Spittal was born in Edinburgh, the eldest son of a prominent nouveau riche silk merchant Sir James Spittal (1769 – 1842) who was very active in radical Whig politics, campaigning against the excesses of the undemocratic unreformed Town Council. For the first election after municipal reform in 1833, the year of Rev. John Spittal’s birth, broadsheets with both pro-Spittal and anti-Spittal election songs were in circulation, but Sir James was elected to the first reformed Town Council of the City of Edinburgh, and served as Lord Provost from 1833 to 1837. Sir James died at the age of 73 in 1842, leaving his much younger wife, Lady Mary Spittal, with the 9 year old John and two younger children, while he was commemorated by the City in the name of Spittal Street in the Grassmarket area.

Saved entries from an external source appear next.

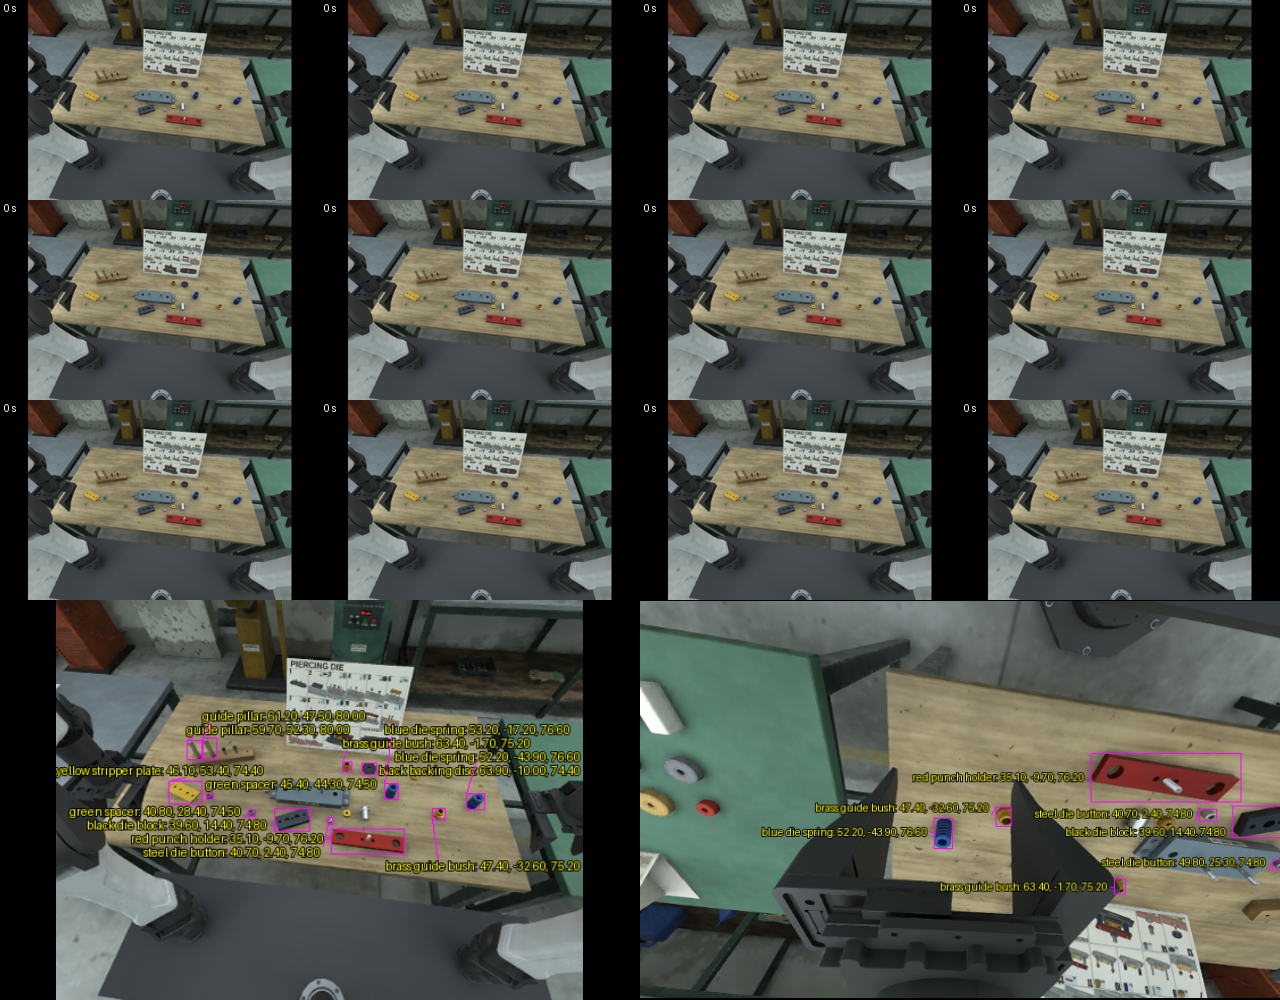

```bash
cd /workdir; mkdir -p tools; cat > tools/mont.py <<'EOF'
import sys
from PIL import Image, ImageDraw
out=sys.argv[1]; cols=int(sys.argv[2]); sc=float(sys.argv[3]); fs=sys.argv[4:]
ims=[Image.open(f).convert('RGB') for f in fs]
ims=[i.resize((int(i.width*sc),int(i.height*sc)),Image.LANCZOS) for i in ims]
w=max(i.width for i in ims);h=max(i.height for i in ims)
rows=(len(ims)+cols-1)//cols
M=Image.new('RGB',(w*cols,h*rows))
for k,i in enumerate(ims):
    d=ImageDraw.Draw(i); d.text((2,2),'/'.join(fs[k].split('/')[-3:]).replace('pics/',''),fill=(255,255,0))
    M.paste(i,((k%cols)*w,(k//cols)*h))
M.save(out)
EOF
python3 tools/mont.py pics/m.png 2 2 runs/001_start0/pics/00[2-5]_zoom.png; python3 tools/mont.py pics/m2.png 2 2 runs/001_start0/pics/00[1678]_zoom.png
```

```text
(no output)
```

John was educated first at Edinburgh School, but by the time of the 1851 Census of Scotland the 18 year old he was a student at the Edinburgh Academy, though still living with his widowed mother at the family home in a fashionable area to the south-east of the city centre, close to the Holyrood Park. In 1855, at the age of 22, he entered Trinity Hall, Cambridge, graduating BA in 1859 and MA in 1863. However, he must have remained in touch with leading figures in Edinburgh society, since in 1857 he was elected a member of the long-established and exclusive Speculative Society of Edinburgh – a private debating and social society with its own accommodation within the College Buildings of Edinburgh University.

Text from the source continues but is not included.